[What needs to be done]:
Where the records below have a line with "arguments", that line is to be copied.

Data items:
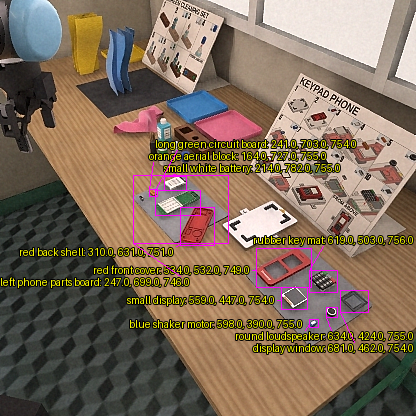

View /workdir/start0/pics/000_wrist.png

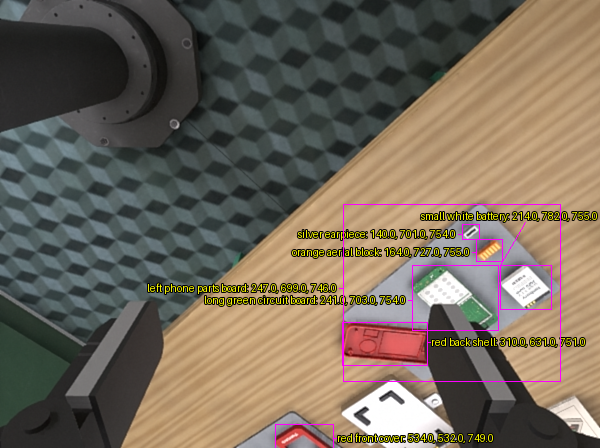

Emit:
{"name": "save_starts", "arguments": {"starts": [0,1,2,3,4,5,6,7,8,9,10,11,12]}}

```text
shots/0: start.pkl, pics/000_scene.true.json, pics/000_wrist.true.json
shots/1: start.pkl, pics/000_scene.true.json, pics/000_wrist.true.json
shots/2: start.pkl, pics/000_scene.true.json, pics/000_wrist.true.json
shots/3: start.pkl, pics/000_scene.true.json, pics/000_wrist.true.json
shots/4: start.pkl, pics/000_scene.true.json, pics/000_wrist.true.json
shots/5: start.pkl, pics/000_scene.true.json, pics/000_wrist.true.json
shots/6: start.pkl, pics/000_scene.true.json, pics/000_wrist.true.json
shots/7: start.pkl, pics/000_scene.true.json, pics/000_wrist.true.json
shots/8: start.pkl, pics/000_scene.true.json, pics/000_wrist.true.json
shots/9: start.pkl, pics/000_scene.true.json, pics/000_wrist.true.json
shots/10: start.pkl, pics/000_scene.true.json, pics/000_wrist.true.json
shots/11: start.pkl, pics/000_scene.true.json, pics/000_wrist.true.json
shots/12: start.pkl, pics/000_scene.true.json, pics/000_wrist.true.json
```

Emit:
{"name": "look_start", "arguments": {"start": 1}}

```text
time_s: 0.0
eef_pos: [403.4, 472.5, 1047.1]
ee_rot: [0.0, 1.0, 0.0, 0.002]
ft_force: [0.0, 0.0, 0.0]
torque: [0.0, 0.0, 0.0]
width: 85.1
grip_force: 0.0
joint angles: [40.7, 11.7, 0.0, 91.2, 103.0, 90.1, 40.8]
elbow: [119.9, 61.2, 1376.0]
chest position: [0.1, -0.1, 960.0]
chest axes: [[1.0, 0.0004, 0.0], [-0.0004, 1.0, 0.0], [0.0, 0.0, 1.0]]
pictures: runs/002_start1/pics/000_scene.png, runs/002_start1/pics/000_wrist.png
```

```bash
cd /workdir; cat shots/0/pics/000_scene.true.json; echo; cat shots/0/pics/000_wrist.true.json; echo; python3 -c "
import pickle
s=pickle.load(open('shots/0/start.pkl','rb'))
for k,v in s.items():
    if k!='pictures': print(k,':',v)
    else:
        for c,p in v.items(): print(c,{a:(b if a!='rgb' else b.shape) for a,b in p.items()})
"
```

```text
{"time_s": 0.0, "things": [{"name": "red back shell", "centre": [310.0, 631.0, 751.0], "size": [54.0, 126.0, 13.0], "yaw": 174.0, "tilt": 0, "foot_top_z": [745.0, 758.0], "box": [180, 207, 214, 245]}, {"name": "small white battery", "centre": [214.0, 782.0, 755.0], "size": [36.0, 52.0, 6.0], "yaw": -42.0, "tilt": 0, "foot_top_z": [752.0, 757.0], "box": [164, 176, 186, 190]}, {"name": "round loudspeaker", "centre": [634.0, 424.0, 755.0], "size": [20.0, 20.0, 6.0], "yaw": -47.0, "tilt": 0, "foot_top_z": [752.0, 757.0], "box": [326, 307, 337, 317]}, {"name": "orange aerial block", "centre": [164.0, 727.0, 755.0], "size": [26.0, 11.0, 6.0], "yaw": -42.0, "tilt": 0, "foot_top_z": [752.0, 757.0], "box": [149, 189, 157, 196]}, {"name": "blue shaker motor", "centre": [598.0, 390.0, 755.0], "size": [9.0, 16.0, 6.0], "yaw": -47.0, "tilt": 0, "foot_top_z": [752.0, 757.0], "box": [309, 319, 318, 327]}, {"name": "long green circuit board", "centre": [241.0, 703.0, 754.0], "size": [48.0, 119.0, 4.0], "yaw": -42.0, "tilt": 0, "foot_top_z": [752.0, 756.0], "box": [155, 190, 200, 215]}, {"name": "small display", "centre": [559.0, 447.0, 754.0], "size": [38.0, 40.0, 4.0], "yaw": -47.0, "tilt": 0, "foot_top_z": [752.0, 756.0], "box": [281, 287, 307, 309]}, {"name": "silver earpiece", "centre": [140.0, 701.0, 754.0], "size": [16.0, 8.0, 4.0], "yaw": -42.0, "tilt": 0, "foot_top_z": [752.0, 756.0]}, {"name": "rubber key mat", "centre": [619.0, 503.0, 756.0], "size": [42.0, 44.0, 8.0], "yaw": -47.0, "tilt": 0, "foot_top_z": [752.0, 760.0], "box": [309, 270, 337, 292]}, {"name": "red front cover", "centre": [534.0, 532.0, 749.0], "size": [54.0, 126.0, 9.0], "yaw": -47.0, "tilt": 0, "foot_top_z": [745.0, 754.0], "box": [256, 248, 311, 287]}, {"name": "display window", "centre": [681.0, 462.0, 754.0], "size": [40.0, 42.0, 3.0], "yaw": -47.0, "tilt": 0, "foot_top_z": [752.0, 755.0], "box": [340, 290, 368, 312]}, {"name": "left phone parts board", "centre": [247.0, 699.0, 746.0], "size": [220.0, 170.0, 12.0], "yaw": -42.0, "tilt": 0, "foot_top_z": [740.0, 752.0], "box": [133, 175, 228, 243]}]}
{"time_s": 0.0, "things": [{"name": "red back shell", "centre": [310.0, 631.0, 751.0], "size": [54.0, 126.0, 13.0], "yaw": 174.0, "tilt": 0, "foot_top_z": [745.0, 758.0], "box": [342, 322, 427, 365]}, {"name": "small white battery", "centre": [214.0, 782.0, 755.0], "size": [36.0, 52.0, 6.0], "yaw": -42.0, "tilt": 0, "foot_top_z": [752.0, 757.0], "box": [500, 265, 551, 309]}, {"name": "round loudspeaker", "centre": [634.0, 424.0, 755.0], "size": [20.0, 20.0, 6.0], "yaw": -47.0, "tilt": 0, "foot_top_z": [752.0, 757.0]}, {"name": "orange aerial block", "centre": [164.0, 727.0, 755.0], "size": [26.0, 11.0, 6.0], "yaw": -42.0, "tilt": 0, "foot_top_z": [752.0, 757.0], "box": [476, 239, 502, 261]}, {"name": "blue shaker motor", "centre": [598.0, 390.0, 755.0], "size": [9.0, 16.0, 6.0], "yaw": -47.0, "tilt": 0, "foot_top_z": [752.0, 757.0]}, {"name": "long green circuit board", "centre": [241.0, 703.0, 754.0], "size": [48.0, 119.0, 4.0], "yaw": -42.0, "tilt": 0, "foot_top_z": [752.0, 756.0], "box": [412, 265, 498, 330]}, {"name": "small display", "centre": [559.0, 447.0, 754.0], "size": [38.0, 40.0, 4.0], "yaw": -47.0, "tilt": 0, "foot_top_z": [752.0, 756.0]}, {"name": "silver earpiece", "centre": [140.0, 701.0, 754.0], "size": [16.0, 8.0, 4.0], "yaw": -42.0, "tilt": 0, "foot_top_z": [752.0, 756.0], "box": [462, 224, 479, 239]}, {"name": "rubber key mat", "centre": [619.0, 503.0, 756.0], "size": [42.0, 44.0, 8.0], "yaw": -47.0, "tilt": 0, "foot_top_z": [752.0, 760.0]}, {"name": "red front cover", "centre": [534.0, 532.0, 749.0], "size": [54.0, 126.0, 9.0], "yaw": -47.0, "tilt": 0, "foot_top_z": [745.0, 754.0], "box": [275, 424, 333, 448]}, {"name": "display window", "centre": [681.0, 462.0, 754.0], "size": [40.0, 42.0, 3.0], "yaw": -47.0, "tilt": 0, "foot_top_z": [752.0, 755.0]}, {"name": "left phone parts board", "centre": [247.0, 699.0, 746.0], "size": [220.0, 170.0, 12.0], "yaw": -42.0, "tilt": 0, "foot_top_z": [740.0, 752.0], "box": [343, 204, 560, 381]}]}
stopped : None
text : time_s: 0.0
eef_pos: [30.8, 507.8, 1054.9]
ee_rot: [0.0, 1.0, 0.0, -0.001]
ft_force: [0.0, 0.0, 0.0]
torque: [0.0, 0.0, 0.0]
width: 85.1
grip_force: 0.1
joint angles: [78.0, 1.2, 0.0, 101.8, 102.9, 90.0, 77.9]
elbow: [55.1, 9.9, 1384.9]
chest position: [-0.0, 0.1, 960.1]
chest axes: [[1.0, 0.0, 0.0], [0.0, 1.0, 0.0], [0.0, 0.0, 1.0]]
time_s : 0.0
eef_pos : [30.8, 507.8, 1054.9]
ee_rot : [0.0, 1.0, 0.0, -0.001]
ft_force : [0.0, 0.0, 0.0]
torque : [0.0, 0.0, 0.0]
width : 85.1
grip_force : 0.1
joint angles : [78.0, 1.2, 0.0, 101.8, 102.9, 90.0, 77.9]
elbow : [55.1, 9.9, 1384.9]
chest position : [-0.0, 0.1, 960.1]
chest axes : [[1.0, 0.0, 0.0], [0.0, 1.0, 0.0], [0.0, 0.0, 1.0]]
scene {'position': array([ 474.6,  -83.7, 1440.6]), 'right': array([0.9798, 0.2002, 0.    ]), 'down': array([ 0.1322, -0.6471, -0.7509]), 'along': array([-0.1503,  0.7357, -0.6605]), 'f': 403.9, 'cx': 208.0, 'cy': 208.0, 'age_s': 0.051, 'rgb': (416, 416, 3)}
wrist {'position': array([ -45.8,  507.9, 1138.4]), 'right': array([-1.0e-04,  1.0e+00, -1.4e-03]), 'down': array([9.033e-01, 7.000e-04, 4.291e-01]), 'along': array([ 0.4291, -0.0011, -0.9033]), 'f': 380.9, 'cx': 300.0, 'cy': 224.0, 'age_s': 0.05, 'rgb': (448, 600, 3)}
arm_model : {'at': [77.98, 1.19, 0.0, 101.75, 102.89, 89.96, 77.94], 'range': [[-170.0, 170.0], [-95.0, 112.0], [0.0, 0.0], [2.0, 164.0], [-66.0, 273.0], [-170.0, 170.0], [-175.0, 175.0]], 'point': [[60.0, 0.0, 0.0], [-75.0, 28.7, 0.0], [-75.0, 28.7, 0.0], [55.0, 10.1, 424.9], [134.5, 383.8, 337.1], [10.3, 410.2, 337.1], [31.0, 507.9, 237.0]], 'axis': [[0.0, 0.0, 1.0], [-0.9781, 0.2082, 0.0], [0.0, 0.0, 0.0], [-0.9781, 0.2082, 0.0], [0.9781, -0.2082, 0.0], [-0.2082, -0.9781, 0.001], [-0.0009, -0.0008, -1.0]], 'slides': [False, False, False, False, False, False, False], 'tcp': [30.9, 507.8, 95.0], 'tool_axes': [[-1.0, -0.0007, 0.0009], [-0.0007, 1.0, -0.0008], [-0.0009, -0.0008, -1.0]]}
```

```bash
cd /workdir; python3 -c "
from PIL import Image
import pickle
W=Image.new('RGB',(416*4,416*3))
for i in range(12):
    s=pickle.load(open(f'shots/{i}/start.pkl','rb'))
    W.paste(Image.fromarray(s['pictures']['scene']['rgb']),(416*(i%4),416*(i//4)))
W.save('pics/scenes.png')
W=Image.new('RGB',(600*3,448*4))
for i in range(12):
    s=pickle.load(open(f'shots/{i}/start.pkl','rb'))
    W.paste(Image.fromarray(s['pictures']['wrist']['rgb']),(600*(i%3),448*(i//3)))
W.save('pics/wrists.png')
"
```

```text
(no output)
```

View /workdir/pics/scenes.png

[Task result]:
{"name": "save_starts", "arguments": {"starts": [0,1,2,3,4,5,6,7,8,9,10,11,12]}}
{"name": "look_start", "arguments": {"start": 1}}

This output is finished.